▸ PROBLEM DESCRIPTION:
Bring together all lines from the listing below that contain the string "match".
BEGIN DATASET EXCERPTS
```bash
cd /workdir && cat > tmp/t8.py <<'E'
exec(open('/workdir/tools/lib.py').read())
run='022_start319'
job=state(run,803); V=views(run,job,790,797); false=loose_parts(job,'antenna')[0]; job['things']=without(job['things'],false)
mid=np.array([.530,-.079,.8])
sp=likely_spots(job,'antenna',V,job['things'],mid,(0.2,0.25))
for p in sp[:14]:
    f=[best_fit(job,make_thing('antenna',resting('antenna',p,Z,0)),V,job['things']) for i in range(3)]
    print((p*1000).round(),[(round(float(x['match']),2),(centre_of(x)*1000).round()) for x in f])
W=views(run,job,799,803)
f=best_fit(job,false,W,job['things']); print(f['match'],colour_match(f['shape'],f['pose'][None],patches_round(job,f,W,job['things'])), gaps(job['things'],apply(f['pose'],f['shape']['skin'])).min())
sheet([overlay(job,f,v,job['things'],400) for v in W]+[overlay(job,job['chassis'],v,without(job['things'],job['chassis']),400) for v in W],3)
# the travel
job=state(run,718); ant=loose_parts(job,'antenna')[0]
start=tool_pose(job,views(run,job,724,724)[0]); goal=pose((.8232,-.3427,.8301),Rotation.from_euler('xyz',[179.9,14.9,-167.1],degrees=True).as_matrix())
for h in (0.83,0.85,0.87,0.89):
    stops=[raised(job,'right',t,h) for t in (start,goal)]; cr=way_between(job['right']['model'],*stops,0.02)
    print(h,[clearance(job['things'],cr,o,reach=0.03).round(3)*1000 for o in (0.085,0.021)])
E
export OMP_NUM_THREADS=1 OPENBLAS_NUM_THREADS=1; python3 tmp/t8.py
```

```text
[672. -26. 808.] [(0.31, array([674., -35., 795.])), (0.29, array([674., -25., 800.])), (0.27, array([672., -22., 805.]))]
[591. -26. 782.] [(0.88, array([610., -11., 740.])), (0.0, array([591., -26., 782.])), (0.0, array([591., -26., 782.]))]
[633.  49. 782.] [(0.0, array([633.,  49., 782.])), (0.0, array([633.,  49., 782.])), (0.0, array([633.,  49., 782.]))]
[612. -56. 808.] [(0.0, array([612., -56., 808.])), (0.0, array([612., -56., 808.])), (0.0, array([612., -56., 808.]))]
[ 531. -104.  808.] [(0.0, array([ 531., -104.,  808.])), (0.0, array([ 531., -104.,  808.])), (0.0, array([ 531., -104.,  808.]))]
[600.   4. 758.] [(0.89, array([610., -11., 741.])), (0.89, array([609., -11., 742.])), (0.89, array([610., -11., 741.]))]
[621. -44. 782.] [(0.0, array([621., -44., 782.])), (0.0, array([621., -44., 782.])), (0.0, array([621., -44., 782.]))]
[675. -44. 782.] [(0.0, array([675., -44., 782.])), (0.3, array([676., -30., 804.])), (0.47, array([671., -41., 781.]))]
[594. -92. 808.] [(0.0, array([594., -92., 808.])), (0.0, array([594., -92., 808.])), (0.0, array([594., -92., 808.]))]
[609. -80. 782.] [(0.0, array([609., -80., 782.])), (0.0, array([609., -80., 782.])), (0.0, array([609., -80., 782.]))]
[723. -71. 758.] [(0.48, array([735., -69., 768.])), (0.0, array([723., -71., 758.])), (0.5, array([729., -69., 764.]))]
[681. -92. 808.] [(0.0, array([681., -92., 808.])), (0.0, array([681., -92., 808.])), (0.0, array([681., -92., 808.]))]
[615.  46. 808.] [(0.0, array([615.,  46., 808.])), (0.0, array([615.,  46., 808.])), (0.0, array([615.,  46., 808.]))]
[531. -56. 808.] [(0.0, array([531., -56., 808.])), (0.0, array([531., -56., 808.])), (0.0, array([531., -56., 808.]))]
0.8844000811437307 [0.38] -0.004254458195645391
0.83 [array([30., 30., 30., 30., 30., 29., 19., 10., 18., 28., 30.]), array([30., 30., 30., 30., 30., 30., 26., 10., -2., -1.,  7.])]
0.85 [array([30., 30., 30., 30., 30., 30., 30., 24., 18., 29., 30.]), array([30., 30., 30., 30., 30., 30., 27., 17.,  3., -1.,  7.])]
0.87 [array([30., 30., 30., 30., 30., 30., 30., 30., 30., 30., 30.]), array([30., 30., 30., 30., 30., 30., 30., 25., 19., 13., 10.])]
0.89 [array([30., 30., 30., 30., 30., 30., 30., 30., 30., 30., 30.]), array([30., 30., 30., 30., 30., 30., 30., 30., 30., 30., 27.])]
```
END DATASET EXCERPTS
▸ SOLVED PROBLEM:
    print((p*1000).round(),[(round(float(x['match']),2),(centre_of(x)*1000).round()) for x in f])
f=best_fit(job,false,W,job['things']); print(f['match'],colour_match(f['shape'],f['pose'][None],patches_round(job,f,W,job['things'])), gaps(job['things'],apply(f['pose'],f['shape']['skin'])).min())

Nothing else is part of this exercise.